Я много размышлял после нашей последней встречи. И если всякие задержки и трудности с передачей сообщений, иначе говоря, наличие злой воли в том или другом эшелоне власти, позволили свершиться той подлости, в которую ты продолжаешь верить, я все же не вижу выгоды, которую ты получишь от разглашения этого дела. Ты действуешь словно вопреки очевидному и чисто умозрительно отказываешься верить, что твой Манеш мертв. Я уважаю силу твоей любви, и не мне, твоему другу, разубеждать тебя. Но я хочу сказать одну простую, а может быть, и грубую вещь: не забывай, что взамен расстрела Жан Этчевери получил бы пожизненную каторгу. Если ты каким-то чудом или по Божьему промыслу встретишь его, то пожалеешь, что раззвонила по всему свету об этой истории, ведь тебе не останется ничего другого, как прятать его, дабы спасти от исполнения приговора.
Прошу тебя, умоляю, мою дорогую, такую импульсивную, но не теряющую здравого смысла, отказаться от мысли напечатать снова это объявление и соблюдать отныне величайшую осторожность. В своих поисках истины обращайся только ко мне. Пойми, что, если хоть один из пятерых выбрался после той заварухи, ты станешь для него опасной, это касается и Манеша, а те, кто имел хоть какое-то отношение к той несправедливости, стараясь ее скрыть, не могут не стать твоими врагами.
Надеюсь, ты меня поняла. Я целую тебя так же нежно, как тогда, когда ты была маленькой.
Пьер-Мари".
На это письмо Матильда ответила, что она уже не ребенок, и точка.
"Оливье Бержеттон,
Собиратель механических игрушек, авеню Порт д'Орлеан, 150, Париж.

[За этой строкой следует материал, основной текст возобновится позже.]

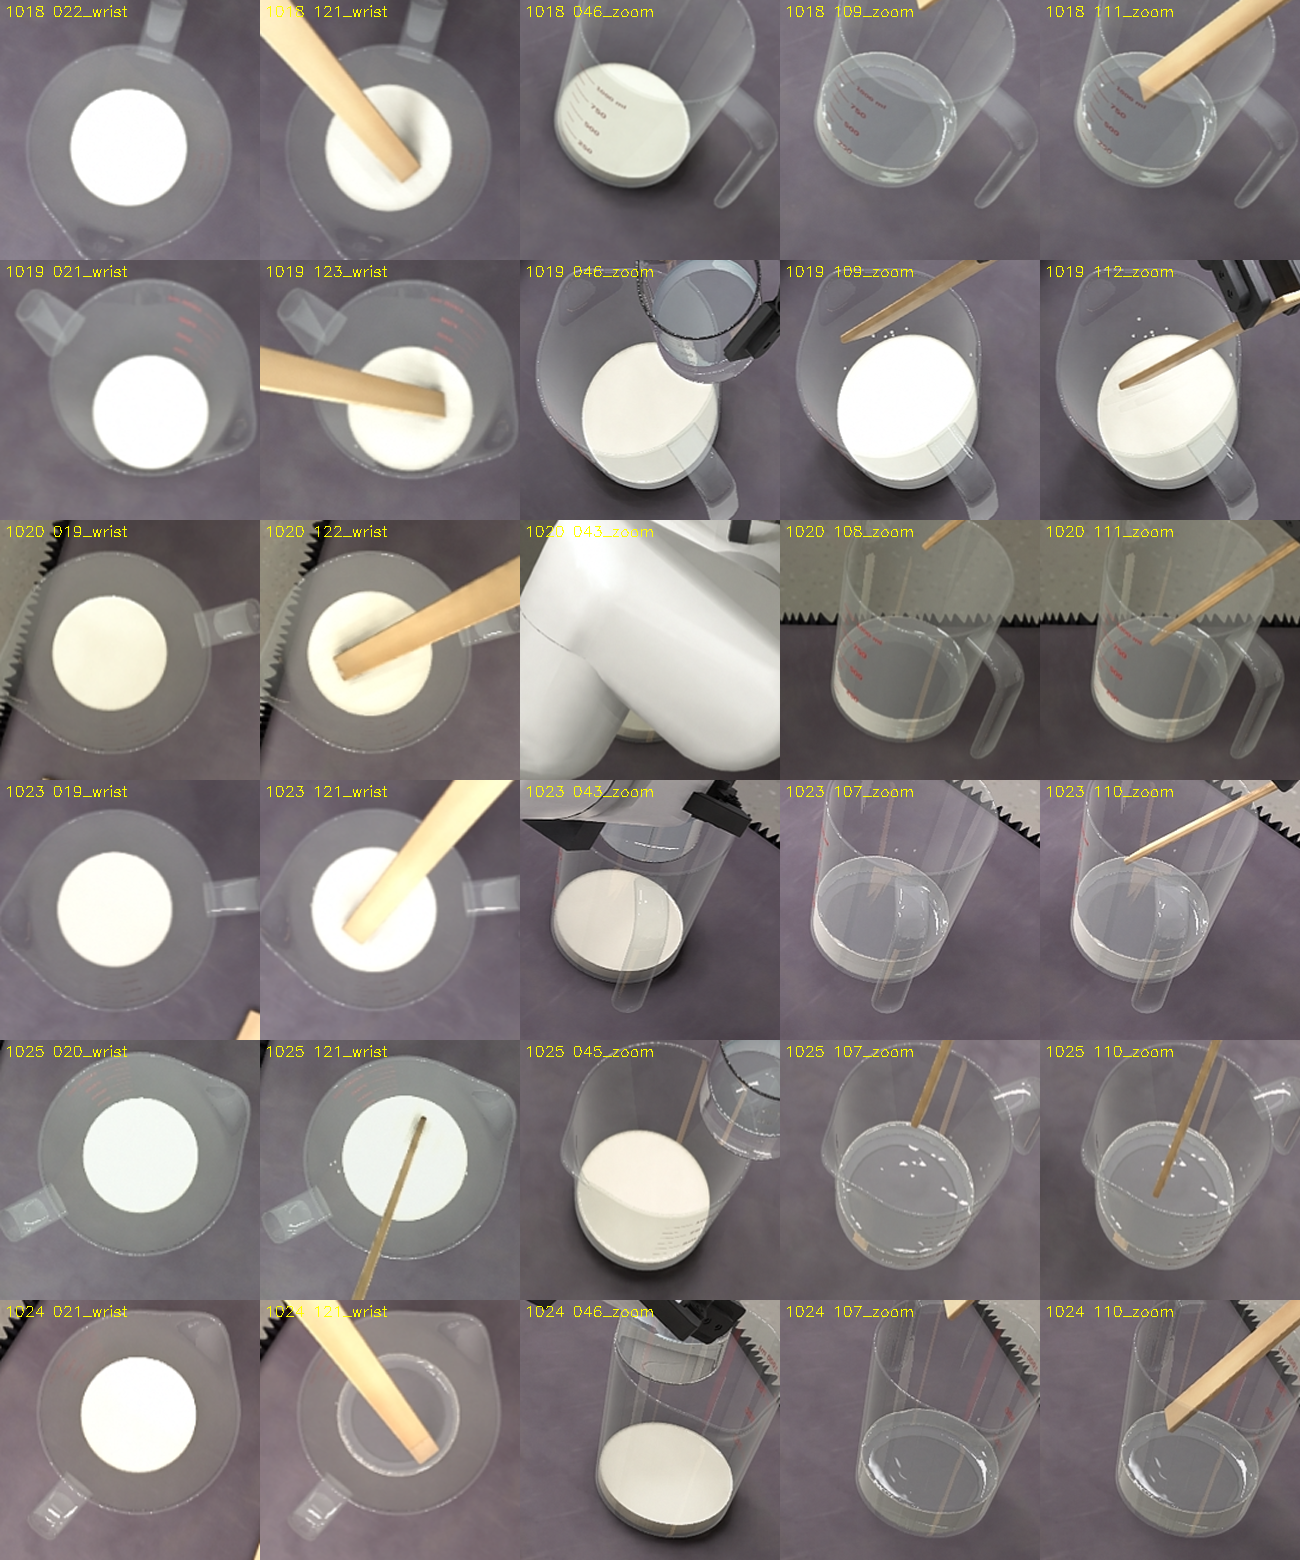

Понедельник, 15 марта 1920 года.
Мадемуазель!
Я знавал одного капрала Горда. Если это тот, которого вы разыскиваете, то мы были с ним на Сомме, между Комблем и лесом в Сен-Пьер-Вааст. Я был вахмистром и, хотя осенью 1916 года служил в другом полку, всегда забирал его письма и письма его взвода. Мне было противно, что его корреспонденция по причинам, о которых я не стану говорить, за исключением того, что во всем был виновен один глупый чин, не могла быть вовремя отправлена. Помнится, Горд был довольно высоким, лысоватым и скорее печальным человеком. Я имею в виду, куда более печальным, чем мы, остальные. Однако, как капрала, все его уважали.